The short answer to her question is that the Indonesian embassy probably decided to promote Pencak Silat because quite a few other countries had done something similar first, often with striking success. It was following, rather than leading, a trend in which all of the leading Asian states had crafted a global discourse around their “national arts.”
Since the 1960s Korea has promoted “Taekwondo diplomacy” as part of its official image building campaign, and even succeeded in getting its national sport included in the Olympics.[2] Chinese diplomatic missions and educational outreach programs are currently providing free or low cost martial arts lessons and coordinating tournaments and festivals around the globe. No country has done more to promote the mystique of its fighting systems than Japan, which has been mixing the martial arts and diplomacy since at least the 1880s.[3] By 1905, people across the Western world were taking up Jujitsu to better understand Japanese culture and the dual miracles of the country’s rapid modernization and its stunning defeat of Russia.
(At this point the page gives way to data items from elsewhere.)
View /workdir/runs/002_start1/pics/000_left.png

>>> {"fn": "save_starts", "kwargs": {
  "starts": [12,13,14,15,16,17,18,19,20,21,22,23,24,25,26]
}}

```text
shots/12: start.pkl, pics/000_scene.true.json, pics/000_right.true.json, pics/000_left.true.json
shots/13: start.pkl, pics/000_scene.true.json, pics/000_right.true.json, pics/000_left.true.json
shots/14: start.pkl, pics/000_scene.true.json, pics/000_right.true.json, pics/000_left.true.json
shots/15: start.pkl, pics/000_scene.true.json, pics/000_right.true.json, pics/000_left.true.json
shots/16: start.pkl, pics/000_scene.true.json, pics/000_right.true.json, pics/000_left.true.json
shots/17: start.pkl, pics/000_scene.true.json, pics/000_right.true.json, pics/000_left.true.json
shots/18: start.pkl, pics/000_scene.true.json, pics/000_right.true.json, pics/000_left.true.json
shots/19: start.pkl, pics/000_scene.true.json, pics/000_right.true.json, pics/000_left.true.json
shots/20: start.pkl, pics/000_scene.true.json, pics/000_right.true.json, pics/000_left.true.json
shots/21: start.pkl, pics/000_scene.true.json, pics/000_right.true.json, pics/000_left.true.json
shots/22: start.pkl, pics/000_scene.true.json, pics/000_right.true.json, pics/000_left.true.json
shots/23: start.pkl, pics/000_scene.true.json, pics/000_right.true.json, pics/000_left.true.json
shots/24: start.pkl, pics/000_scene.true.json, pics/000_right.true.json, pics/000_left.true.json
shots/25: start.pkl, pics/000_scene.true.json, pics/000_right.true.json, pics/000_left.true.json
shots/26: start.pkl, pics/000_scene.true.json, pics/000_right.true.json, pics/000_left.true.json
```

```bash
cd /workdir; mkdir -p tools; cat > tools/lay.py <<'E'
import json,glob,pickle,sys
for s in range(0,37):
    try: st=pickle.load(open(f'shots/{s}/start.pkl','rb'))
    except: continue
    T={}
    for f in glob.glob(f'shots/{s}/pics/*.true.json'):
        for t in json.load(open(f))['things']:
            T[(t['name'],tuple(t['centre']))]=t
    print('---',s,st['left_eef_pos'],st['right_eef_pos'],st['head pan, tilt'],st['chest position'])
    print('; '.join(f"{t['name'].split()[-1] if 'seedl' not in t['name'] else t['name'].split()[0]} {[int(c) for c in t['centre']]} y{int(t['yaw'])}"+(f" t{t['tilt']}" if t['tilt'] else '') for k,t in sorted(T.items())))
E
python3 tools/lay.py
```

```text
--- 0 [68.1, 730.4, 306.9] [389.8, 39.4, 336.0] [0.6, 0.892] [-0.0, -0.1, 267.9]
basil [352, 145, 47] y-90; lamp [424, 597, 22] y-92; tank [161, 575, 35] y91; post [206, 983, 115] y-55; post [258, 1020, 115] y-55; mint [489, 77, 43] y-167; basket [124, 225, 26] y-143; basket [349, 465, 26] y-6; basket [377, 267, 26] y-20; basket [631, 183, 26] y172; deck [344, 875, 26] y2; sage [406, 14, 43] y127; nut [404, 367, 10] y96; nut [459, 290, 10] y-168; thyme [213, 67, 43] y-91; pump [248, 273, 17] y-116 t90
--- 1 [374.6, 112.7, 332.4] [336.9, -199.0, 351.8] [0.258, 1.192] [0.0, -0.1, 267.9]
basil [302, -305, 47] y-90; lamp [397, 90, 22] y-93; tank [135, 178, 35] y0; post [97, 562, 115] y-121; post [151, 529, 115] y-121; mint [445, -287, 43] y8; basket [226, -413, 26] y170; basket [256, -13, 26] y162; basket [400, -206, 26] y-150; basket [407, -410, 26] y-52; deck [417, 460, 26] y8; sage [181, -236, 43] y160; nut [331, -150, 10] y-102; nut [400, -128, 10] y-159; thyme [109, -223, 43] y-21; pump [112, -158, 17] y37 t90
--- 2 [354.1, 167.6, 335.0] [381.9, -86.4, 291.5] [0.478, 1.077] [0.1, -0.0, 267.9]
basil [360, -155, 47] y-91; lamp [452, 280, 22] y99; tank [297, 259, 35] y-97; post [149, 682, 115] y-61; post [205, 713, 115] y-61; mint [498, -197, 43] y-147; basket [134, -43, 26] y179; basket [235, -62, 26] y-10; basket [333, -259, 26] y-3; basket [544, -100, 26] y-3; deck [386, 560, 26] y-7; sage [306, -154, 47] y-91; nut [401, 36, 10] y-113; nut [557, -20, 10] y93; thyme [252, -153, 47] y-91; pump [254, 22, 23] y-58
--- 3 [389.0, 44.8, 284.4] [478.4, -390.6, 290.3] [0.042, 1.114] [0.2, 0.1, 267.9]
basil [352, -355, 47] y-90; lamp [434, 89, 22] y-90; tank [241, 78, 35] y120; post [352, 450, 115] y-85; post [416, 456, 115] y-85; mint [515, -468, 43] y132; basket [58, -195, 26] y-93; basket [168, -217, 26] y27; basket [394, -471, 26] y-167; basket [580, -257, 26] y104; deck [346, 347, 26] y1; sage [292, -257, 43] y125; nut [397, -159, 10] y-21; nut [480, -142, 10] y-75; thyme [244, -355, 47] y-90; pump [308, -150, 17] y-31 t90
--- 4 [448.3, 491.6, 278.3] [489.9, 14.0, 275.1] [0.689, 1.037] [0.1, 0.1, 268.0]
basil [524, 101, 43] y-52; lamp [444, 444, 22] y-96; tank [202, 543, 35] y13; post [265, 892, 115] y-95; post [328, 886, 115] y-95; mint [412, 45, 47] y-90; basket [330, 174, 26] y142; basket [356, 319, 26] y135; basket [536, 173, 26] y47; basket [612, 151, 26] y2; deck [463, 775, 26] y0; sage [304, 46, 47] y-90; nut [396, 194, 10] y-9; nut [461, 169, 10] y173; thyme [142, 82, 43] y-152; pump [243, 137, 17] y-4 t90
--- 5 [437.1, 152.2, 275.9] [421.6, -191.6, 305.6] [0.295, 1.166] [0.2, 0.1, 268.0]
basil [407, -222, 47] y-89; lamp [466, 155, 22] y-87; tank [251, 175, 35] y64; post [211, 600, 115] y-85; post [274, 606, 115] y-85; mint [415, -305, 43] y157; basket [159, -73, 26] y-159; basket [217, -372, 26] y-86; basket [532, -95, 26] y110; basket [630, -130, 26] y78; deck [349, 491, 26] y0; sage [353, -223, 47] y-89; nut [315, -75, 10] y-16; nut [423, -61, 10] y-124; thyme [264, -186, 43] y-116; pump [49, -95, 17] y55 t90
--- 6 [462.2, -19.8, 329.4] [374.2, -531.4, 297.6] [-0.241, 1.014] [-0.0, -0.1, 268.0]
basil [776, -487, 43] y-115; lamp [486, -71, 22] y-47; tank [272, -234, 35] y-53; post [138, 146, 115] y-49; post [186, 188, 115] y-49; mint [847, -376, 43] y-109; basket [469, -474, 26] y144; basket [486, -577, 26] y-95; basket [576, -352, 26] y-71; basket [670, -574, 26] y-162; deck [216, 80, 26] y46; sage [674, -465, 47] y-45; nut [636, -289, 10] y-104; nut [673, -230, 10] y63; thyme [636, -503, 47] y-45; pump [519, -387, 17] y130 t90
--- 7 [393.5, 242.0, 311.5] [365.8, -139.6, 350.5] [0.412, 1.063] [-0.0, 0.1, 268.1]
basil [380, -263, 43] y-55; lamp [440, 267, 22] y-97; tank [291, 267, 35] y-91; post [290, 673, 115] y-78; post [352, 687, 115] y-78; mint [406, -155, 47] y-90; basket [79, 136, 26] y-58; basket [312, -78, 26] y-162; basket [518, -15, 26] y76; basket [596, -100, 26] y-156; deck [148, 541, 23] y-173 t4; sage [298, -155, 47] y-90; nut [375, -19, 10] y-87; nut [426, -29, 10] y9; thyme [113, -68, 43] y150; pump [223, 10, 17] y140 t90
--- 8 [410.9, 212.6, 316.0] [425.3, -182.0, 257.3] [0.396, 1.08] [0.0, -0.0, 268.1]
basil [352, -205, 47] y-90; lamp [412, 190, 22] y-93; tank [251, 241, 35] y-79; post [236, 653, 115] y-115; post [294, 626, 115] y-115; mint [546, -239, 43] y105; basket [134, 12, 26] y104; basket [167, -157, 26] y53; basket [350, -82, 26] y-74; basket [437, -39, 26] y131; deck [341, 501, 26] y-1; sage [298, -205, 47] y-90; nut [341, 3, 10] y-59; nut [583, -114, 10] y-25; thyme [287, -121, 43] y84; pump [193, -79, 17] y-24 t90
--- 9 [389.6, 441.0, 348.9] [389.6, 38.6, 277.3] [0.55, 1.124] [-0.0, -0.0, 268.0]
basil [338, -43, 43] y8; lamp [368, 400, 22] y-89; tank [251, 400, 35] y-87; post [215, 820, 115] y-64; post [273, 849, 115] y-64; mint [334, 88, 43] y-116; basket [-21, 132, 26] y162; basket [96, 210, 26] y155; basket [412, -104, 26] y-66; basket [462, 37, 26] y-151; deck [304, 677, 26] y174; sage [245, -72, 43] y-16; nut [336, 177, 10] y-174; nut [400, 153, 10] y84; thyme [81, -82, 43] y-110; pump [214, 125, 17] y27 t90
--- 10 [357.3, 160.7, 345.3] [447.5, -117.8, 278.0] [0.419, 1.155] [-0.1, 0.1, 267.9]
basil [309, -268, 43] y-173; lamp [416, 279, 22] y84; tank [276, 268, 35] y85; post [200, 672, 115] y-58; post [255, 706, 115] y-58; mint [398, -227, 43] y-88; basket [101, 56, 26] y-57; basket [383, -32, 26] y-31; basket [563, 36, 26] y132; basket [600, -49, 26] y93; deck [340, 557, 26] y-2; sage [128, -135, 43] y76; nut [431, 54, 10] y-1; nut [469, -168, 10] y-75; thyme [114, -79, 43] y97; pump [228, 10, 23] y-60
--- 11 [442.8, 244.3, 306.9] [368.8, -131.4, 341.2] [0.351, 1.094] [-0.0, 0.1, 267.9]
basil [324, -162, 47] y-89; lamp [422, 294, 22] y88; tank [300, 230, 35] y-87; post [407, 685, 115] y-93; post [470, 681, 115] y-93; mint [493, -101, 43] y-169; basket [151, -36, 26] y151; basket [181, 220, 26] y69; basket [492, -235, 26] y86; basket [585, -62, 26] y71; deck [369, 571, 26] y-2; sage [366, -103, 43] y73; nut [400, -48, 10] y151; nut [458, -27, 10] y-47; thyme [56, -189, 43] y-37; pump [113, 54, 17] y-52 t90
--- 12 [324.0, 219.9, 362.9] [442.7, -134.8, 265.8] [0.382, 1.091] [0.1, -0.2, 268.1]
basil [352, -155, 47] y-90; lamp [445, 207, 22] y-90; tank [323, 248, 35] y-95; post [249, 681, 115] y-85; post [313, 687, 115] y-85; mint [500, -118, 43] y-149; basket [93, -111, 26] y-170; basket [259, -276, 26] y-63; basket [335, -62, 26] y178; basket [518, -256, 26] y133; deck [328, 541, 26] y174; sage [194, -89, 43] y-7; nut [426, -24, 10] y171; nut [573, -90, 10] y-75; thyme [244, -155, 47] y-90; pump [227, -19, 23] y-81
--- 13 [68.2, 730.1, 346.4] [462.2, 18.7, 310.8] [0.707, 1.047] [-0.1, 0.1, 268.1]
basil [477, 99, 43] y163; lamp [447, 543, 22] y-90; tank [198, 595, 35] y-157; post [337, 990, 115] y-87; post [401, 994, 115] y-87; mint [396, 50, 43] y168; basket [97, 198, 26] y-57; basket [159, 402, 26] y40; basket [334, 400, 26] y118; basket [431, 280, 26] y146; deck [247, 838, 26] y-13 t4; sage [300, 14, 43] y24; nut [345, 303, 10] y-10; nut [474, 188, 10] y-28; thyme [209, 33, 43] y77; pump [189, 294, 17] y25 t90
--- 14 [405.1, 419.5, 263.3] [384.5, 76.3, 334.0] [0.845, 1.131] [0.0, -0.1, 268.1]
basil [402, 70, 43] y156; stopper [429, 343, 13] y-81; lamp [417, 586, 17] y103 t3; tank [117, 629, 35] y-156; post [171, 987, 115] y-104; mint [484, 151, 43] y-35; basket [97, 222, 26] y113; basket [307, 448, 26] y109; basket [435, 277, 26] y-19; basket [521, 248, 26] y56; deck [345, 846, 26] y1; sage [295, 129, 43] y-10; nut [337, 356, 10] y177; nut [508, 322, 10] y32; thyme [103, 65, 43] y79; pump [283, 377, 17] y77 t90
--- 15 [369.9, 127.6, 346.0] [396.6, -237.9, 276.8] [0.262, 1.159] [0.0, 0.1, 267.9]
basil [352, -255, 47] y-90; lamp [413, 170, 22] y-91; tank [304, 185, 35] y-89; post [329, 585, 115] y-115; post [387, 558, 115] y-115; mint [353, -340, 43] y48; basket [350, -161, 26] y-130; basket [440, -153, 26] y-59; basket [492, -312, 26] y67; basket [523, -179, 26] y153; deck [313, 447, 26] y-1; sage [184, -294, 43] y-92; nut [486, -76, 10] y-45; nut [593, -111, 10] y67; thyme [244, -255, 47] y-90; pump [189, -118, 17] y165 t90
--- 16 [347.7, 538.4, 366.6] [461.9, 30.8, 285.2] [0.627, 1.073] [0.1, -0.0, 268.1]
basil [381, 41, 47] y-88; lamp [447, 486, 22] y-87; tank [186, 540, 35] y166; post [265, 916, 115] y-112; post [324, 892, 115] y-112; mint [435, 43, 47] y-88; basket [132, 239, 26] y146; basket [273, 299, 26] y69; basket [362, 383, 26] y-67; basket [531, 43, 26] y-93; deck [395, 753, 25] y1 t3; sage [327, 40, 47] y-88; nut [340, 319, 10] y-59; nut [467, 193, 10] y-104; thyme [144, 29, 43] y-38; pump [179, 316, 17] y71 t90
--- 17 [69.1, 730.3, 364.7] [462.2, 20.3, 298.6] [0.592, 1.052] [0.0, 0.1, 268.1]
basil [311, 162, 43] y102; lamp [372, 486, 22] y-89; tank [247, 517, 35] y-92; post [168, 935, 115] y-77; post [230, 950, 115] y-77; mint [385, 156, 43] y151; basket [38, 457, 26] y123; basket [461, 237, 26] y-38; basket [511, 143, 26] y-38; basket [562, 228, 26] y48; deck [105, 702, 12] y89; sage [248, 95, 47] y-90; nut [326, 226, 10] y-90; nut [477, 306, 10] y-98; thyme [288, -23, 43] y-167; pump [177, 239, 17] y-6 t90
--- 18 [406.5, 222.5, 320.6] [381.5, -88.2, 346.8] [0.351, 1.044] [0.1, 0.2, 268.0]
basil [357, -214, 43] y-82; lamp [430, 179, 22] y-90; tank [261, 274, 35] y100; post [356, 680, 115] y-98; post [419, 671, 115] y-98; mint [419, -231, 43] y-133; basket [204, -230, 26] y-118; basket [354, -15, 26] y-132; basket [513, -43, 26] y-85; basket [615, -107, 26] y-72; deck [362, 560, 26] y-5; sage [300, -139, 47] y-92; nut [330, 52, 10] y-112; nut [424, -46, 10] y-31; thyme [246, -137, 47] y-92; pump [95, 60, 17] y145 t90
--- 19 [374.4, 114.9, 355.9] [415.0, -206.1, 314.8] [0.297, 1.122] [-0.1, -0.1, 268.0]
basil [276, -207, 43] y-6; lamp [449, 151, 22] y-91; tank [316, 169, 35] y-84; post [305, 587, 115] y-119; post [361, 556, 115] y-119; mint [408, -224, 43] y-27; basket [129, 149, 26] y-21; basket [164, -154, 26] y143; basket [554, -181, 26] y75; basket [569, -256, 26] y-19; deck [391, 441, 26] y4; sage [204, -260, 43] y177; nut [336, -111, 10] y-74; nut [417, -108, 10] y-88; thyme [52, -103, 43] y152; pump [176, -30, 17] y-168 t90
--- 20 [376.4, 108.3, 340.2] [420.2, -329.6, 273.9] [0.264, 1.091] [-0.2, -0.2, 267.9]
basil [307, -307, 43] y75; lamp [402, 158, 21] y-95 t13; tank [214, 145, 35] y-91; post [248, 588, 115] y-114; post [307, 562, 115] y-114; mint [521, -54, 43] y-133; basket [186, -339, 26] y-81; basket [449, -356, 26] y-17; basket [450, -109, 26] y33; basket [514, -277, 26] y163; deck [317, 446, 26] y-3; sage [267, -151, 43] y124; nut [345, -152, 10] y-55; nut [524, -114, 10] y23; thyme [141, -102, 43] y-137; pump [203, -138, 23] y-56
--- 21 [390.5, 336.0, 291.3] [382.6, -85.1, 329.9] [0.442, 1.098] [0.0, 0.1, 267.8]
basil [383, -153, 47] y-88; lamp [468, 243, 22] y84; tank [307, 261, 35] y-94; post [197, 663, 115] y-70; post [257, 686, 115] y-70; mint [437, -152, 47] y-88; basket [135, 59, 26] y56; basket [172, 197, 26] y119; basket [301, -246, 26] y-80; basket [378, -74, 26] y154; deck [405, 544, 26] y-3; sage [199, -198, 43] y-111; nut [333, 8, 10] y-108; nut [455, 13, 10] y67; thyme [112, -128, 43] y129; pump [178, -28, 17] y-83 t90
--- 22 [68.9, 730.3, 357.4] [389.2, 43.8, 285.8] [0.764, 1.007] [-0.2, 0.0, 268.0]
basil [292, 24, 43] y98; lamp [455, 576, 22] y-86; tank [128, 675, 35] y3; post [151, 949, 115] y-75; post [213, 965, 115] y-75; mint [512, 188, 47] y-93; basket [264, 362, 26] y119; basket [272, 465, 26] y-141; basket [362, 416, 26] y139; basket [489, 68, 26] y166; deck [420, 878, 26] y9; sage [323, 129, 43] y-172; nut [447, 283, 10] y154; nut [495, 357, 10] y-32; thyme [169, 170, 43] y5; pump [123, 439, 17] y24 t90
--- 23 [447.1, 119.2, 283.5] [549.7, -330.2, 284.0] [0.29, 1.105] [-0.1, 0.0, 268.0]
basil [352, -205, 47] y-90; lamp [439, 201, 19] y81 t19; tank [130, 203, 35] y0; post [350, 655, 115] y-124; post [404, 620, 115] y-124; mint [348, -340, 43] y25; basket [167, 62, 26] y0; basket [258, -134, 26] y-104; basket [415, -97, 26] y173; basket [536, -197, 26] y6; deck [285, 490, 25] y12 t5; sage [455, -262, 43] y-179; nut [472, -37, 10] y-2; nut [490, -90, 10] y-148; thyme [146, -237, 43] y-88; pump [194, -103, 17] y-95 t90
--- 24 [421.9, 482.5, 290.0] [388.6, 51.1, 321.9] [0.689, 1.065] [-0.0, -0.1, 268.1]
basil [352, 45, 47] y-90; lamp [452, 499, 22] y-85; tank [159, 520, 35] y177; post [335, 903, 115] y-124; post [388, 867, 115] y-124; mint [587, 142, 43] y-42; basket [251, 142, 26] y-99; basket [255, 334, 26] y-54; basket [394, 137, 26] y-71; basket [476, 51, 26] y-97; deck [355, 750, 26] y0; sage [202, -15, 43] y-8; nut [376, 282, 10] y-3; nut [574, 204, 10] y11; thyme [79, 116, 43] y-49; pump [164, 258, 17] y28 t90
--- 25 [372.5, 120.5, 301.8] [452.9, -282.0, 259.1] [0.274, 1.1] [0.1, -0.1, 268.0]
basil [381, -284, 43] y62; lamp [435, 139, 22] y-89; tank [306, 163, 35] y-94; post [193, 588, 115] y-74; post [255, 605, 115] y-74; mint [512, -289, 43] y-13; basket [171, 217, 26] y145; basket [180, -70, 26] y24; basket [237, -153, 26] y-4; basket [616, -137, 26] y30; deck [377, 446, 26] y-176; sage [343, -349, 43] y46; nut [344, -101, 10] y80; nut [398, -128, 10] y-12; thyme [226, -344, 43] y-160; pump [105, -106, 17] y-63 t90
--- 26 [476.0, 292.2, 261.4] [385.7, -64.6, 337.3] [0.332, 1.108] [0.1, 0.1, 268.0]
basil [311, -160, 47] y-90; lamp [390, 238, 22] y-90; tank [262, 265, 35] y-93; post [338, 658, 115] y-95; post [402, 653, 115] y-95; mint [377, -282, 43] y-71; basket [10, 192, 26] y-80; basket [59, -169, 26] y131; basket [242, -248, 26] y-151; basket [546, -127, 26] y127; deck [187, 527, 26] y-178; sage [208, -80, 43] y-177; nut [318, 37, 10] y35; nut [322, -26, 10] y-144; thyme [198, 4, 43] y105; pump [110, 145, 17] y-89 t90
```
If “soft power” is a state’s ability to employ its institutions and traditional culture to attract others to its preferred norms and identities, the martial arts have become an effective instrument in the public diplomacy tool kit. Nor are these developments restricted to Asia. Brazil actively promotes capoeira as a celebration of the nation’s racial diversity and African heritage. Small farmers in Haiti are asking earnest questions as to why their symbolically and historically rich forms of machete fighting should not be taken just as seriously. Nor can we forget the uniquely American phenomenon of Mixed Martial Arts that is currently being broadcast around the world, often in ways that explicitly challenge the efficacy and legitimacy of other traditional martial arts.
Sports have always been a lens through which people imagine competition within modern global society. That is precisely why nations have been willing to pour scarce resources into entirely symbolic Olympic victories. As we know, in global politics, signals have consequences. The martial arts are no different. Yet in the current era of rising populism and nationalist sentiments, such issues take on an increased sense of urgency.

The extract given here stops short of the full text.